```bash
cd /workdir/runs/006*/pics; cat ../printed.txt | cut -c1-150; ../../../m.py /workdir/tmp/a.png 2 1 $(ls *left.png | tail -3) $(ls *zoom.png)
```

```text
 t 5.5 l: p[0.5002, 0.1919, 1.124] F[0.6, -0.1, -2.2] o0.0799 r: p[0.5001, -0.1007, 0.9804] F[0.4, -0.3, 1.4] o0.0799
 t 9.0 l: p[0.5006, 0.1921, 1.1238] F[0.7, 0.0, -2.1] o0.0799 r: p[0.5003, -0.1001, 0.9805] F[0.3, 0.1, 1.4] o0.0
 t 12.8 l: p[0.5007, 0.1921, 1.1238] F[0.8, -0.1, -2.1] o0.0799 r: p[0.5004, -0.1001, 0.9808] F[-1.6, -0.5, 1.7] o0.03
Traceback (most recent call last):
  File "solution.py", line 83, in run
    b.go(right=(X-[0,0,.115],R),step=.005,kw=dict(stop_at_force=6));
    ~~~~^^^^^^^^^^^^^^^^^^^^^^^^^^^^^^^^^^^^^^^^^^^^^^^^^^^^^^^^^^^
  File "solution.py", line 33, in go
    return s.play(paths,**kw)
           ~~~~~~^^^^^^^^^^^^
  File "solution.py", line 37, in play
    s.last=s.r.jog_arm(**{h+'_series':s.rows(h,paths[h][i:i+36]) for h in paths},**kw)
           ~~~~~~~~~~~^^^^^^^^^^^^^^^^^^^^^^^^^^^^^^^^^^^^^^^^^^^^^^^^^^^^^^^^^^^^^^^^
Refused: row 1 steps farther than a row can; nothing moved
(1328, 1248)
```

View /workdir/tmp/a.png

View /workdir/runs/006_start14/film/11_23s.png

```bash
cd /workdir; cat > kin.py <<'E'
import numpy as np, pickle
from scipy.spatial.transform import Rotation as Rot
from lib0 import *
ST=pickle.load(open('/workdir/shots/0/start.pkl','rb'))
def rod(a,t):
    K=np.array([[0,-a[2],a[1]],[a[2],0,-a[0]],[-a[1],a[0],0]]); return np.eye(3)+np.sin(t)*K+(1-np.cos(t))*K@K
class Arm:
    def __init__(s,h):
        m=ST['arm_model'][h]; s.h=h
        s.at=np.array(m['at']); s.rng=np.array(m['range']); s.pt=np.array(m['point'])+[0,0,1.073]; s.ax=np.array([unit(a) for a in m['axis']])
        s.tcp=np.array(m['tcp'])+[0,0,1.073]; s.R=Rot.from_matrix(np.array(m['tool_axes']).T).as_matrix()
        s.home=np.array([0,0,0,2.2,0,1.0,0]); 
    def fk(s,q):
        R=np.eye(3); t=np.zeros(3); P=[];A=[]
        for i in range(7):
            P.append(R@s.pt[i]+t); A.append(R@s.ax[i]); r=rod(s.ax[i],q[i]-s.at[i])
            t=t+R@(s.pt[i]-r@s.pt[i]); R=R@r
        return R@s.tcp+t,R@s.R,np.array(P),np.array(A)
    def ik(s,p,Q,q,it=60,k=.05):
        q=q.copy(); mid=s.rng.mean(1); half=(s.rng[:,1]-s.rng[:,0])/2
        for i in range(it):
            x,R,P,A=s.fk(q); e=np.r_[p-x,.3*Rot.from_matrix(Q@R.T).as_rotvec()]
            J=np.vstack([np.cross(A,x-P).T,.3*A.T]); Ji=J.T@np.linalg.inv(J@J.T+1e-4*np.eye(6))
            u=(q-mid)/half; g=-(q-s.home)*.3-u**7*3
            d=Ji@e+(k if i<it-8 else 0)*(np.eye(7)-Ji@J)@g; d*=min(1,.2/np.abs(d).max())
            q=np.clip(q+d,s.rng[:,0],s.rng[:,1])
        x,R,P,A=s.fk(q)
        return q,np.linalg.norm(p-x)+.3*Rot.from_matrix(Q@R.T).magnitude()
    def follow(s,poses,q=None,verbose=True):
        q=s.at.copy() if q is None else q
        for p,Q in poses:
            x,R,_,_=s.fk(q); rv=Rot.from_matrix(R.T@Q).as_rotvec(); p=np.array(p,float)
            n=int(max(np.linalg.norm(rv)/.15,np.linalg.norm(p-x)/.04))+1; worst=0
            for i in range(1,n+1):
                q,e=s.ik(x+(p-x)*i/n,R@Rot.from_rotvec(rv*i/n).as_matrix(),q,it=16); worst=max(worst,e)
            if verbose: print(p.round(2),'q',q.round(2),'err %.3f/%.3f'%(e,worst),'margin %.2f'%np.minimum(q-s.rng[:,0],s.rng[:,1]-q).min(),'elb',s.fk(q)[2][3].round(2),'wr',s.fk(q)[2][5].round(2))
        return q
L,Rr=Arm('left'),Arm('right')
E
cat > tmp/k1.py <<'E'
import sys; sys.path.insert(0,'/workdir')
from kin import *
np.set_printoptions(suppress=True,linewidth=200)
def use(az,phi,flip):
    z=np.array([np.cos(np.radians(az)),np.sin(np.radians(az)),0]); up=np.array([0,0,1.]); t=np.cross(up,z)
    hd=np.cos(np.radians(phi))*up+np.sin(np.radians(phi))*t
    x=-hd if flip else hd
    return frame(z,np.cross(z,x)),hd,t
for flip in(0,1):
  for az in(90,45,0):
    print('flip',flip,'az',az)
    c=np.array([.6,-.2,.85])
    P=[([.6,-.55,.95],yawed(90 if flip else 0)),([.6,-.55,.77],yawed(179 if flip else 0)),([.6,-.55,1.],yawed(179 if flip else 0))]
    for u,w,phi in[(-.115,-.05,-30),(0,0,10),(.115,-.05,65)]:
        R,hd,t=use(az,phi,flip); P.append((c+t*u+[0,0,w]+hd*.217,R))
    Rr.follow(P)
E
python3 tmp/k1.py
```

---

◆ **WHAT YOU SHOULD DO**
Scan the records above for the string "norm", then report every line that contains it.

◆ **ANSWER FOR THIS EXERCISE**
        return q,np.linalg.norm(p-x)+.3*Rot.from_matrix(Q@R.T).magnitude()
            n=int(max(np.linalg.norm(rv)/.15,np.linalg.norm(p-x)/.04))+1; worst=0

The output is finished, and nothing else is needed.